Гиддон помедлил, колеблясь:
– Я делаю это, потому что я ваш друг, ваше величество.
– Я знаю, – сказала Биттерблу. – Но это отвратительно, и я знаю, что вам тоже плохо, и мне не нравится, что у нас появился обычай каждый вечер делать вместе что-то отвратительное.
– Я не согласен, чтобы вы делали это в одиночку, – заявил Гиддон упрямо.
– Как удачно, что мне не нужно ваше разрешение.
– Сделайте перерыв, ваше величество. – Банн подошел и сел с другой стороны от нее. – Пожалуйста. Вместо мучительных ежедневных отрывков читайте лучше раз в неделю стопку потолще. Мы продолжим читать вместе с вами.
Мысль показалась ей заманчивой – пока не миновала неделя и не настала пора читать перевод за семь дней. Осилив две страницы, Биттерблу поняла, что больше не может.
– Хватит, – сказал Гиддон. – Просто перестаньте читать. А то вам станет дурно.
– Кажется, Лек предпочитал жертв женского пола. Потому что в дополнение к другим безумным опытам, которым они подвергались, он проводил опыты, связанные с беременностью и младенцами.
– Это чтение не для вас, – настаивал Гиддон. – А для кого-нибудь другого, кто не участвовал в событиях и кто сможет потом рассказать вам то, что дóлжно знать королеве.
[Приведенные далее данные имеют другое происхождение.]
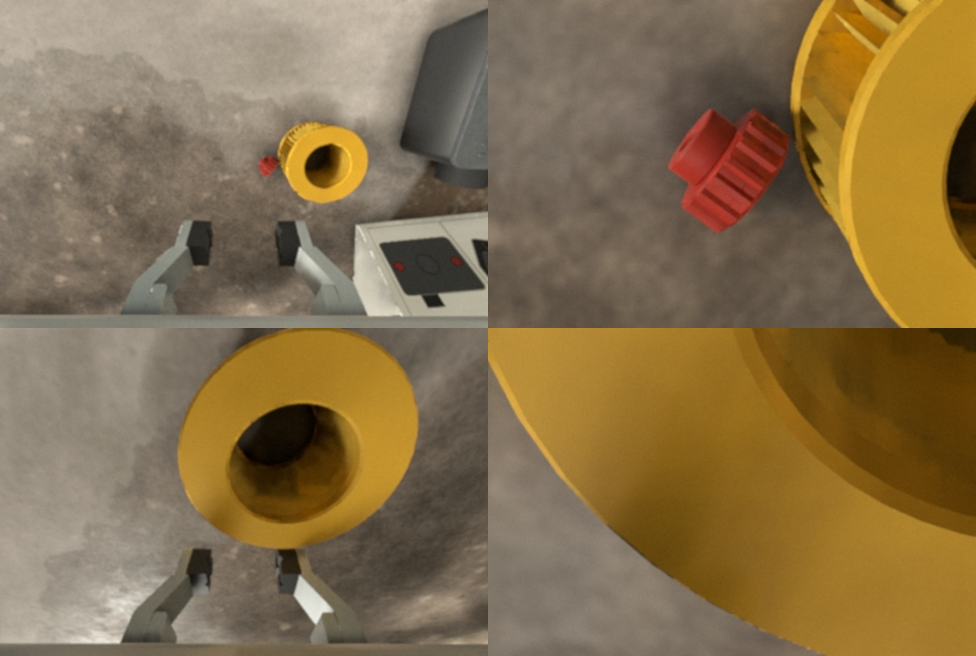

Это может делать Помер во время перевода.
– Кажется, он их насиловал, – продолжала Биттерблу, потерянная, застывшая, оглохшая ко всему, – всех в своей больнице. Кажется, он насиловал и мою мать.
Гиддон выдернул бумаги у нее из рук и бросил их в другой угол комнаты. Подскочив от этой неожиданной вспышки, Биттерблу вдруг увидела его так ясно, как не видела никогда раньше. Увидела, как он возвышается над нею, сжав губы, сверкая глазами, и поняла, что он в ярости. Очертания обрели четкость, комната вокруг нее заполнилась красками. Она услышала, как потрескивает пламя в очаге, как молчат за столом Банн и Хильда, наблюдая за нею, грустные, напряженные. В комнате пахло дровами. Биттерблу закуталась в одеяло, уже не чувствуя себя потерянной.
– Назовите меня по имени, – тихо попросила она Гиддона.
– Биттерблу, – сказал он так же тихо, – умоляю вас. Пожалуйста, перестаньте читать безумные бредни своего отца. Они губят ваше здоровье.
Она снова посмотрела на стол, откуда, притихнув, наблюдали Банн с Хильдой.
– Вы слишком мало едите, ваше величество, – сказала Хильда. – Вы потеряли аппетит, и, если позволите заметить, лорд Гиддон тоже.
– Что? – воскликнула она. – Гиддон, почему вы мне не сказали?
– А еще он просил у меня снадобья от головных болей, – вставил Банн.